PAUL FRANCOIS : le combat d'un jeune agriculteur qui a décidé de passer au bio, après avoir été intoxiqué par les pesticides

Agriculteur conventionnel à Ruffec en Charente, Paul François a été victime d'une grave intoxication aux pesticides le 17 avril 2004. Après des années de procédures judiciaires, le Tribunal des Affaires de Sécurité Social (Tass) a enfin considéré en novembre 2008 qu'il avait bien été victime d'un accident du travail sur sa ferme ; et son accident a été reconnu comme maladie professionnelle le 28 janvier 2010 par la chambre sociale de la Cour d'Appel de Bordeaux.
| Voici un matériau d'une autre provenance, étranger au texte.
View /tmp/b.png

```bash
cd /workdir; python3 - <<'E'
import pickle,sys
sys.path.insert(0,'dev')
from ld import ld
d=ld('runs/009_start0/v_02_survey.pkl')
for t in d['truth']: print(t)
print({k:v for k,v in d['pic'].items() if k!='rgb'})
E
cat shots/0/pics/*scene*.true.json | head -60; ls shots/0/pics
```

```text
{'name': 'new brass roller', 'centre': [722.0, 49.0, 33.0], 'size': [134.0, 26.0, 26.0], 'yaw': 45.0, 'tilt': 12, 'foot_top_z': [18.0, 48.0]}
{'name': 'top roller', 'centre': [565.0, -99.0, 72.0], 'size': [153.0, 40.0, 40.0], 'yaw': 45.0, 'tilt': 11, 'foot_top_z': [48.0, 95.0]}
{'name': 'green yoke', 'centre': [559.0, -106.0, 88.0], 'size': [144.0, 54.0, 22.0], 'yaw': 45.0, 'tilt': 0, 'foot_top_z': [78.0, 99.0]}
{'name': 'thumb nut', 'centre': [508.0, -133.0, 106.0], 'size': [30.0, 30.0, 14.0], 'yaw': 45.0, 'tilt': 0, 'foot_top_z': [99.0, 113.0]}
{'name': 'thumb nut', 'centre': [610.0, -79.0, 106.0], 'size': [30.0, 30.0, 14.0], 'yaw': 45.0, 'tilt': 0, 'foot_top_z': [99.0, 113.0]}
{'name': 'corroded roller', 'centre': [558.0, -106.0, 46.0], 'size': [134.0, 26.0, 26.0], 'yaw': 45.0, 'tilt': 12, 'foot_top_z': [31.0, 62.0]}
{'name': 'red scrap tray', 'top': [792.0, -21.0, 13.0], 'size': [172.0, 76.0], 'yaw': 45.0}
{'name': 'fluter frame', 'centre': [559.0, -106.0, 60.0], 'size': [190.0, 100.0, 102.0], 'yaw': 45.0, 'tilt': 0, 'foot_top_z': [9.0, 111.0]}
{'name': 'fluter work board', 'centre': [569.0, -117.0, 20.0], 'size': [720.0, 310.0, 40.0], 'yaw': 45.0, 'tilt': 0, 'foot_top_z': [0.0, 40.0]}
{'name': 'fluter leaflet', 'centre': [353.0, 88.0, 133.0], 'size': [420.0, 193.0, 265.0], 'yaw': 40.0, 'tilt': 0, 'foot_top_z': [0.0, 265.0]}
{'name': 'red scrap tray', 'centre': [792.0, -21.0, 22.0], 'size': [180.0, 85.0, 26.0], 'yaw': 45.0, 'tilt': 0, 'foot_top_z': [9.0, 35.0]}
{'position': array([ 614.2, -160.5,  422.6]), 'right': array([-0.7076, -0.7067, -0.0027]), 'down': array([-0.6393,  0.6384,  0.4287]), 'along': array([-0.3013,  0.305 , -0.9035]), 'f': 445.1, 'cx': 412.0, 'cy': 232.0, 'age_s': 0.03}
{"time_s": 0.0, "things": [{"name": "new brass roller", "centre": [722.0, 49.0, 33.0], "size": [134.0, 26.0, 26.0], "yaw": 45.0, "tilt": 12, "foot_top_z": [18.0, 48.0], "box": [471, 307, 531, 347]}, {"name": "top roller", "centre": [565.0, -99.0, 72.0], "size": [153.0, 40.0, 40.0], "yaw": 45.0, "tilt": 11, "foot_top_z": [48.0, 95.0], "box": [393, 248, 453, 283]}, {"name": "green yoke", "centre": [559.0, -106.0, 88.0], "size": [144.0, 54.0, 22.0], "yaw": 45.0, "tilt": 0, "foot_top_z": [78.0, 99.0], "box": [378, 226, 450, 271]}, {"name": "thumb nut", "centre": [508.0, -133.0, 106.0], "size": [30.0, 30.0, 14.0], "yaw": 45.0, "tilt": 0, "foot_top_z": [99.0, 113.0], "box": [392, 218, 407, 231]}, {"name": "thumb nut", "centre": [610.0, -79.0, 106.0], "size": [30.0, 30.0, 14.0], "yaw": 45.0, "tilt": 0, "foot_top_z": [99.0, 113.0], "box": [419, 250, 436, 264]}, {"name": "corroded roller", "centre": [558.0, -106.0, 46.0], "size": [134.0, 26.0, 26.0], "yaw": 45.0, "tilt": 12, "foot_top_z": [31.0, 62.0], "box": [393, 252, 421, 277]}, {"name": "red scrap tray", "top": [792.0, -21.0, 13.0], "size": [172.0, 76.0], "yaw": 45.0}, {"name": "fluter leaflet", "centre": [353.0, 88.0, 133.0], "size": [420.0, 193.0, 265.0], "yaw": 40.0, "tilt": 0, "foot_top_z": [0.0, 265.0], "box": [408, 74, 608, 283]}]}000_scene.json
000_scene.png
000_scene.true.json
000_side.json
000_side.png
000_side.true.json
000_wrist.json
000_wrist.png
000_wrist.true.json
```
Il mène aujourd'hui de front un combat judiciaire et sa conversion à l'agriculture durable. Depuis son accident, Paul François se bat pour mettre en place une jurisprudence qui protège les agriculteurs. La France est en effet le 3ème pays utilisateur de produits phytosanitaires au monde. Il incite les agriculteurs à utiliser moins de produits chimiques de synthèse et soutient désormais la pratique d'une agriculture biologique qui respecte la biodiversité. Son exploitation de 400 hectares est menée en agriculture durable : en semant du trèfle après chaque moisson, en pratiquant la rotation des cultures et en remettant du fumier sur ses terres, il a réussi à diminuer de 30 à 40% l'emploi des produits phytosanitaires sur les champs de maïs et de tournesol. Aujourd'hui vice-président de la communauté de communes de Ruffec en Charente, il est en charge de l'environnement et applique le programme " Terre saine-zéro pesticide ". Il a ainsi banni l'usage de désherbants dans les espaces publics (cours d'école, squares et trottoirs) des communes environnantes.